- Sire: Mr. Prospector
- Grandsire: Raise a Native
- Dam: Miesque
- Damsire: Nureyev
- Sex: Stallion
- Foaled: February 19, 1990
- Country: United States
- Colour: Bay
- Breeder: Flaxman Holdings
- Owner: Stavros Niarchos
- Trainer: François Boutin
- Record: 13: 5-4-2
- Earnings: $734,804

Major wins
- Prix Djebel (1993) Poule d'Essai des Poulains (1993) St. James's Palace Stakes (1993) Prix du Moulin de Longchamp (1993)

= Kingmambo =

American-bred Thoroughbred racehorse

Kingmambo (February 19, 1990 – January 20, 2016) was an American-bred, French-trained thoroughbred racehorse and sire.

==Background==
He was sired by the leading stallion, Mr. Prospector, who in turn was a son of Raise a Native, out of the 1999 United States Racing Hall of Fame mare Miesque, who in turn was a daughter of the great Nureyev.

Although born and bred in the U.S., Kingmambo raced in England and France for owner Stavros Niarchos. Niarchos owned both a U.S. thoroughbred farm, where his mare Miesque was stationed, and a French operation, where he did most of his racing.

==Racing career==

===1992: two-year-old season===
As a two-year-old, after winning a six furlong race at Maisons-Laffitte racecourse, Kingmambo placed second in the French Group 1, Prix de la Salamandre, the Group 3 Prix Thomas Bryon, and the Group 3 Prix de Cabourg.

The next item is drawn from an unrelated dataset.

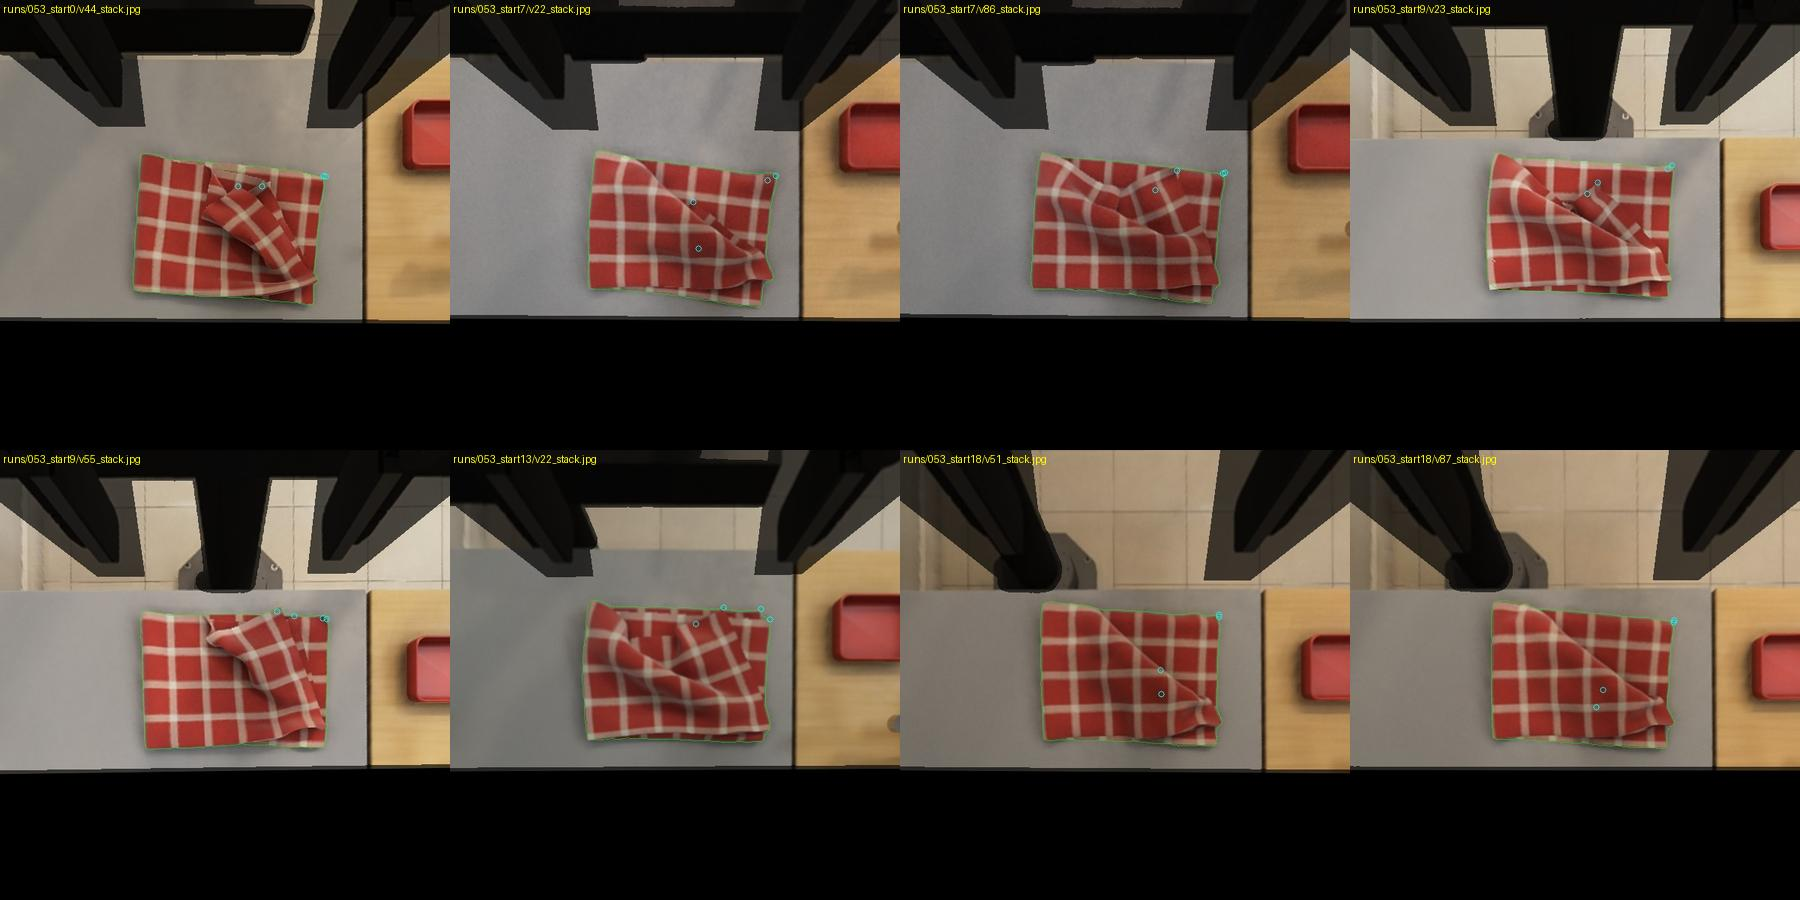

===1993: three-year-old season===
At the age of three, ridden by the American, Cash Asmussen, and trained by François Boutin, he won the Prix Djebel on his debut, beating Zafonic in an upset. He went on to prove himself to be a genuinely top class colt with three Group One wins in the Poule d'Essai des Poulains, the St. James's Palace Stakes and the Prix du Moulin de Longchamp.

==Stud career==

Kingmambo was retired to stud in 1994 and stood at Lane's End Farm. He was pensioned from stud duties in 2010.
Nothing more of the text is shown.